Christmas has passed. Take a deep breath. Ok, I just did. Why don’t I pay attention to that little person in my head that says, “Kathy, your tired, your feet are on fire, your legs are aching and your shoulders are so stiff you can hardly move? My heart is huge, and I want to do all the things that I could do before I got sick. I use to make dozens of cookies around the holidays but now, I can only make so much to give as gifts.
I start to feel guilty because I did not get over to see friends. It’s not that I don’t want to, it’s just that I can’t seem to get myself together. Too much pain and way too much fatigue. I just started on two new medications for blood pressure and add my Fibromyalgia to the mix, I’m like a zombie. Well, that’s pushing it! You know what I mean.

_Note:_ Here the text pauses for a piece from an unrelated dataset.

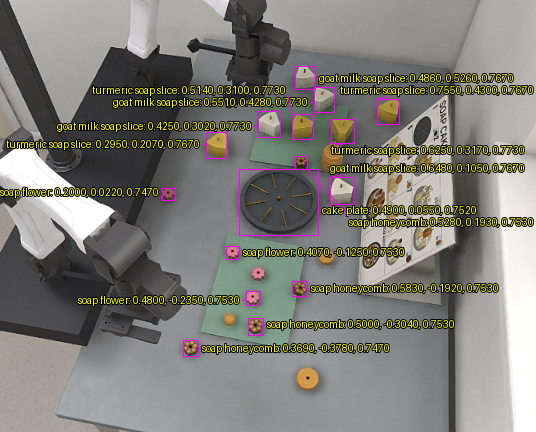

I don’t have a cleaning person because I’m that person! I also have three animals to take care of so it does not take too much to finally knock me out of service for awhile. My body can only do so much, and as much as I want to play – I know who takes care of me (that would be Mr. F), and I reciprocate as much as I can. Sometimes, I just do not have the energy to get on the phone or meet for lunch. I would love to have the company yet, I am embarrassed to ask people to come visit me. How do I convince others that I really am sick? I cannot continue to feel guilty for being sick. How would you feel? What if this were you? How would you handle it?
Next year, I will buy little gifts for our neighbors/loved ones. I just cannot stand in the kitchen for long periods of time baking cookies.
I should not feel guilty because this is my life now. It sucks! My friends and family mean the world to me but in no way am I playing possum – those aches, sharp pains are the real deal. Sometimes I just need to take a break, and rest my body completely.
If you are chronically ill – have a visible/invisible disability please know you do not have to be “Super Man” or “Super Woman.” You do not have to feel guilty either for being sick. I understand so well. Take one day at a time and explain to people why you can’t do what you use to do.